2004-09-12 Thread Jerry McAllister
 
 
  Use fdisk to slice and do the mbr.
  In 4.xxx use disklabel to do disk labeling (partitioning) and boot block.
  In 5.xxx use bsdlabel to do disk labeling and boot block.
 
  Then use newfs to create filesystems in the partitions created
  with disklabel/bsdlabel.
 
  
   manually
   ?
   i know how to do it in NetBSD, but here it's a bit different.
  
   i need to move everything from one disk to another.
 
  Once you create the new drive, then, in single user, dump(8) | restore(8)
  from the old partitions/file systems to the new ones.
 
 that is what i know but fdisk/bsdlabel i do not.
 
 is fdisk compulsory?

If you want to do what you say you want to do, yes, well,,, mostly...

fdisk writes the main label that makes the slices on the disk.
It also writes the MBR if you tell it to.
You can tell it to make one large slice for the whole disk or
up to 4 slices named 1..4.

So, on a second SCSI disk (eg disk 1) slice 1 would look like /dev/da1s1... 

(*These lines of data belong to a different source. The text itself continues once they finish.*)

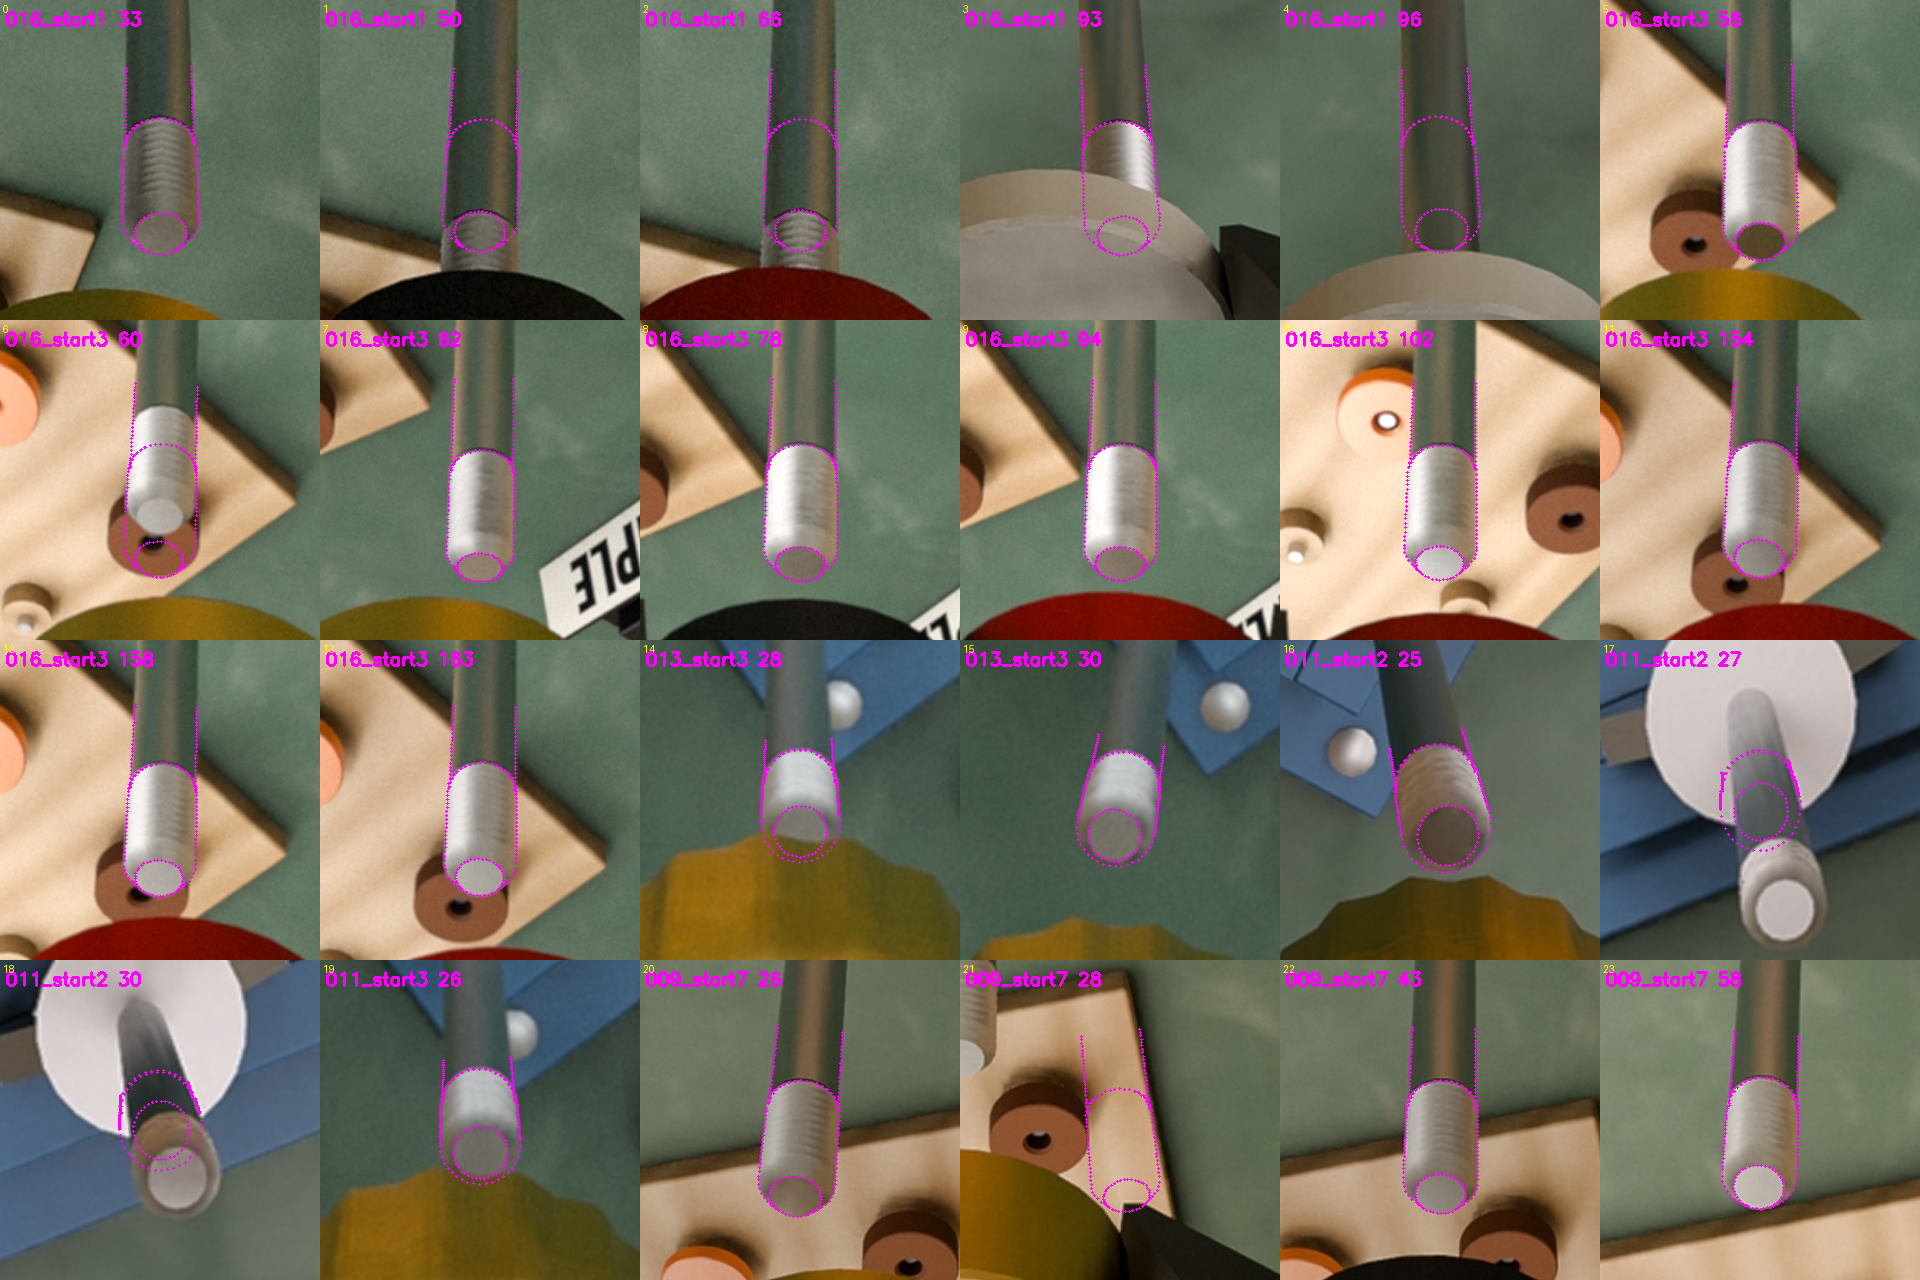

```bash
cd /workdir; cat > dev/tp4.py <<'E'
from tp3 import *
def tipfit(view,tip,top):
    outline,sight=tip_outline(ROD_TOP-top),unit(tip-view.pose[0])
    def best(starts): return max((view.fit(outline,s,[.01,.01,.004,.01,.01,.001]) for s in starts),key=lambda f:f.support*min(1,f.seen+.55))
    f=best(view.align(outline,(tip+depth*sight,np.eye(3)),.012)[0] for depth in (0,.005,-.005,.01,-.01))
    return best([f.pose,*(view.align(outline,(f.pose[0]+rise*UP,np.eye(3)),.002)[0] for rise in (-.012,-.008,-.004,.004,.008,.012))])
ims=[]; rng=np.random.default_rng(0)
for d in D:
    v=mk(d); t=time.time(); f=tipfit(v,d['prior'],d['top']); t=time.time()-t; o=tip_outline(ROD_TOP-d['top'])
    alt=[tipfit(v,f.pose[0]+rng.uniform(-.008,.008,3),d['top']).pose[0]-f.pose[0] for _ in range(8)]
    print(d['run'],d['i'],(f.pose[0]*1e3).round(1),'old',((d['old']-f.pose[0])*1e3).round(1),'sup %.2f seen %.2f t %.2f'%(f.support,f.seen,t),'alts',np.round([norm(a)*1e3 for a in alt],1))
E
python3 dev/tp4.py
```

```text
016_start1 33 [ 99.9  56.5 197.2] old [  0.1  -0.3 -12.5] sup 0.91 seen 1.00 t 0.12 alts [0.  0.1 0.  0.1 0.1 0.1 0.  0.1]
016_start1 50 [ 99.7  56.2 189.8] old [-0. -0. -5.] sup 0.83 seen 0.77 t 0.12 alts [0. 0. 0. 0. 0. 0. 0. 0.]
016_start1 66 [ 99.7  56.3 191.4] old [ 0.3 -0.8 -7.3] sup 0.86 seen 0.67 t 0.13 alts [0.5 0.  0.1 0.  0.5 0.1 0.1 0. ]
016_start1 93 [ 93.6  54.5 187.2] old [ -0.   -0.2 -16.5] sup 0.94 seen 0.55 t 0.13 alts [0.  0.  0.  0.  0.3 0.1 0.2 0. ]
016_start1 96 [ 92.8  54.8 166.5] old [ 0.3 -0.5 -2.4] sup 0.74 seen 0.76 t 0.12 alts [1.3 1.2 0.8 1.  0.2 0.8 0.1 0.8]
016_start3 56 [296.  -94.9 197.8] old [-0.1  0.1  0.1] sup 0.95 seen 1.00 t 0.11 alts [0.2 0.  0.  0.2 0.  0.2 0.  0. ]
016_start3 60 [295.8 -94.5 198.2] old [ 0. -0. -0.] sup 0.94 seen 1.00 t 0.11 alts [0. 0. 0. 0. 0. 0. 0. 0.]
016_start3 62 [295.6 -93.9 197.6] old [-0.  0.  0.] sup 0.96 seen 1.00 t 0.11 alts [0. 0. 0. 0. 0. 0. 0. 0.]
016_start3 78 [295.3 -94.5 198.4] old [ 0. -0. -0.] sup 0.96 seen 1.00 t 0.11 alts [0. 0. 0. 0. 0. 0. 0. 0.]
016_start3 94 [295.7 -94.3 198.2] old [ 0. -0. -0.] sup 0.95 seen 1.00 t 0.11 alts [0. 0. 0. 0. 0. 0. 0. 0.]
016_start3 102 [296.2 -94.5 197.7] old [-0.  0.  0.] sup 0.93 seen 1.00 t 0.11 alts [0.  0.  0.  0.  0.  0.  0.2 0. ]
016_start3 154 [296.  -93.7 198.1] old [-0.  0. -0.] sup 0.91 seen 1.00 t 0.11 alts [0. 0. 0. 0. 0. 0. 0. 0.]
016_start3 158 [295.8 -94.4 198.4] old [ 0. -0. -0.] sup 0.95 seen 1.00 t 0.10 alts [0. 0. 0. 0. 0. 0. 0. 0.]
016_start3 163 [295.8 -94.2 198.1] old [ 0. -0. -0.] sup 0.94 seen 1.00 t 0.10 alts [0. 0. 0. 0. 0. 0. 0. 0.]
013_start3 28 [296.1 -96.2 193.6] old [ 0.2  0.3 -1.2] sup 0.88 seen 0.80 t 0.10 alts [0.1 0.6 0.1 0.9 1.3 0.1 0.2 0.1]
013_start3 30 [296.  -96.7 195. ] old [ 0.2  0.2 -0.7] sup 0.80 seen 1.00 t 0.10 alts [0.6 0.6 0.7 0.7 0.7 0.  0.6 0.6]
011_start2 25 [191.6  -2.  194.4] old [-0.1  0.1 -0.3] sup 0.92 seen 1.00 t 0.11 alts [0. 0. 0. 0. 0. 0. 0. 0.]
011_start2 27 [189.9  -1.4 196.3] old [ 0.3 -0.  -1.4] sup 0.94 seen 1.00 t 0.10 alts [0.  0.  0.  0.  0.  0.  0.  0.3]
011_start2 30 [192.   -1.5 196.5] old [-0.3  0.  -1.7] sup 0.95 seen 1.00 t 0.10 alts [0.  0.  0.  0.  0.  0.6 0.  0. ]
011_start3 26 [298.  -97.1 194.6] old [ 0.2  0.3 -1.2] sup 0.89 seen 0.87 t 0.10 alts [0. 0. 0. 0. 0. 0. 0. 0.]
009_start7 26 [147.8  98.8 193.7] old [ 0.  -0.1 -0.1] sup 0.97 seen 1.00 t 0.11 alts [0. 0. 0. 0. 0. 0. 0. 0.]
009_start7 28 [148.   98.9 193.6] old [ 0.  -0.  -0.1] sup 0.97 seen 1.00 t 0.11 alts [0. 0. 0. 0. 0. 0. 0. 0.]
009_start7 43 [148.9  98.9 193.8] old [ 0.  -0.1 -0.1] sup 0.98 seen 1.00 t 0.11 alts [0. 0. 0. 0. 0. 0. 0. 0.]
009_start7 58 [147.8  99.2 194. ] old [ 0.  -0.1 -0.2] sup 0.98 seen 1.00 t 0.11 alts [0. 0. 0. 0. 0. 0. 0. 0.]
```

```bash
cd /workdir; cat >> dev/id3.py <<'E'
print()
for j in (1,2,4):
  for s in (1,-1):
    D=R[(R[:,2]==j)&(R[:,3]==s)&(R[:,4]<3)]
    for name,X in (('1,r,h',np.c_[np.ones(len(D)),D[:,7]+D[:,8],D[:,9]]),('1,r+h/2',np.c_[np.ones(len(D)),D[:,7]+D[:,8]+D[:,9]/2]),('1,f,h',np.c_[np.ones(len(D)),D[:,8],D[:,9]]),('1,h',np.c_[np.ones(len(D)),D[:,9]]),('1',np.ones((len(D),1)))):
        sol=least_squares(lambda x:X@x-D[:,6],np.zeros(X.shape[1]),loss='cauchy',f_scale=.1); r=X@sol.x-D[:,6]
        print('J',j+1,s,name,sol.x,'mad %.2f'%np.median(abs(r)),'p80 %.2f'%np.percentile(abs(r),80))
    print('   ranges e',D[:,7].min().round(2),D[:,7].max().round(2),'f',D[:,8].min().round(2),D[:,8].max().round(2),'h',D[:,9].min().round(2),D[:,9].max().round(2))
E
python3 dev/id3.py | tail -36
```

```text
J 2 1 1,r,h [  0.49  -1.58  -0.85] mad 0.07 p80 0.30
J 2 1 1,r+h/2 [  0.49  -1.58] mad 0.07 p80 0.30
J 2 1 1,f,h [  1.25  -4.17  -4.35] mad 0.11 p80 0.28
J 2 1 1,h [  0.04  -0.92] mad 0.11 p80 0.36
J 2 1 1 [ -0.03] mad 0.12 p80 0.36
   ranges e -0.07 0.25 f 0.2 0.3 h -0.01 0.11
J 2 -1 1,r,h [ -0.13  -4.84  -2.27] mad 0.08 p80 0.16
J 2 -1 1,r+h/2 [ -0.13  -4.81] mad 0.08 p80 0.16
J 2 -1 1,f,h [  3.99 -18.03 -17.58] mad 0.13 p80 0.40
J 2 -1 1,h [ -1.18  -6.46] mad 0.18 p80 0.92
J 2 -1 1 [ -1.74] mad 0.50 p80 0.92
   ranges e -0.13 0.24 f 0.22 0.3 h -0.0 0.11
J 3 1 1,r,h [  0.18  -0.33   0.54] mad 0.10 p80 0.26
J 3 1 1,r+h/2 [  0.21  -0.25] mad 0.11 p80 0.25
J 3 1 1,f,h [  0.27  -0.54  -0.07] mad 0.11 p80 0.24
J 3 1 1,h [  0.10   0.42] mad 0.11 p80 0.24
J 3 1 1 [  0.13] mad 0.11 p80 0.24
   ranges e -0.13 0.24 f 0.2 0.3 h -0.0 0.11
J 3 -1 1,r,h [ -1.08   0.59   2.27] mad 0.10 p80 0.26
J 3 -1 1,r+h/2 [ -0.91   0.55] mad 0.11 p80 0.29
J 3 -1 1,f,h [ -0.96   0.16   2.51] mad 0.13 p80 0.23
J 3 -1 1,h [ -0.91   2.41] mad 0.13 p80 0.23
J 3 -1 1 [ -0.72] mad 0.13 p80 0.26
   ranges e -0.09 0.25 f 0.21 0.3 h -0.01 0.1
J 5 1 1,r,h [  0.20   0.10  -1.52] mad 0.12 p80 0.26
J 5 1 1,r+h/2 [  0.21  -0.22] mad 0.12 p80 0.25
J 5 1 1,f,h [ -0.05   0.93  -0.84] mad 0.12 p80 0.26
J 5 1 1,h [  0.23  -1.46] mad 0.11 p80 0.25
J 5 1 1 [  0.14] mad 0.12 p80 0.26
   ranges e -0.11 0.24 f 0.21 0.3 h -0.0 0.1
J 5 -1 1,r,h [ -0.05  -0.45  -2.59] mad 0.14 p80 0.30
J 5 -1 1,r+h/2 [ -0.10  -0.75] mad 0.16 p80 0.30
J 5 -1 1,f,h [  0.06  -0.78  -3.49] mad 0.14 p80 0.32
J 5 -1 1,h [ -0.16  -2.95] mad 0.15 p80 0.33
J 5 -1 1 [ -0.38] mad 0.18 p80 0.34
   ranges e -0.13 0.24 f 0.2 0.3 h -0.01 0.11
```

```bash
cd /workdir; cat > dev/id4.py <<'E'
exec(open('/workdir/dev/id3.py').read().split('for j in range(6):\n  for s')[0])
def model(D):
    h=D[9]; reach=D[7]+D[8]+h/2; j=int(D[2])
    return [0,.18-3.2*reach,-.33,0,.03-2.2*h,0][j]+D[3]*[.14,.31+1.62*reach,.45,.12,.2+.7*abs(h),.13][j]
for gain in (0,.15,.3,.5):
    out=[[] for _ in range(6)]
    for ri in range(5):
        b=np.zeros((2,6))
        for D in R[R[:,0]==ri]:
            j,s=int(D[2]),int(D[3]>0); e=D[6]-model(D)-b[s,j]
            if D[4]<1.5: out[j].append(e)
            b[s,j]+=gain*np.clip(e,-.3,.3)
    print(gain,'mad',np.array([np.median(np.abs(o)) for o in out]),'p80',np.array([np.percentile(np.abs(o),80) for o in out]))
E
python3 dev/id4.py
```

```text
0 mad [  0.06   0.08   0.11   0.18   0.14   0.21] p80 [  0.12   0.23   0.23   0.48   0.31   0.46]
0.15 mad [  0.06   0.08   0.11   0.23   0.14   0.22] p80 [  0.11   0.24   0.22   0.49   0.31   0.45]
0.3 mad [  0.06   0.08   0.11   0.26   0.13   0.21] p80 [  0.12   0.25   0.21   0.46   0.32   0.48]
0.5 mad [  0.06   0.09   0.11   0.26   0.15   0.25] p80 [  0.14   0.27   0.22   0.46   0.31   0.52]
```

Then disklabel writes the partition label within any one those slices.
which divides the slice (not the whole disk) up in to as many as 8 partitions
named a..h with a, b, c, d sort of special cased by convention and expectation
of some software.   'a' is root if you are booting on thee drive, 'b' is
usually used for swap,  'c' is normally reserved for special accessing
the entire disk in some special places and 'd' is something historical.
'a', 'b' and probably 'd' can be used for other things if not being 
used for their conventional thing, but I usually skip over them if I
don't need them.
disklabel also writes the boot block for the given slice, if you tell it to.

So, on our second SCSI disk with slice 1 divided in to partitions 
then partition 'a' (typically root) would look like  /dev/da1s1a.

Filesystems are built in those partitions.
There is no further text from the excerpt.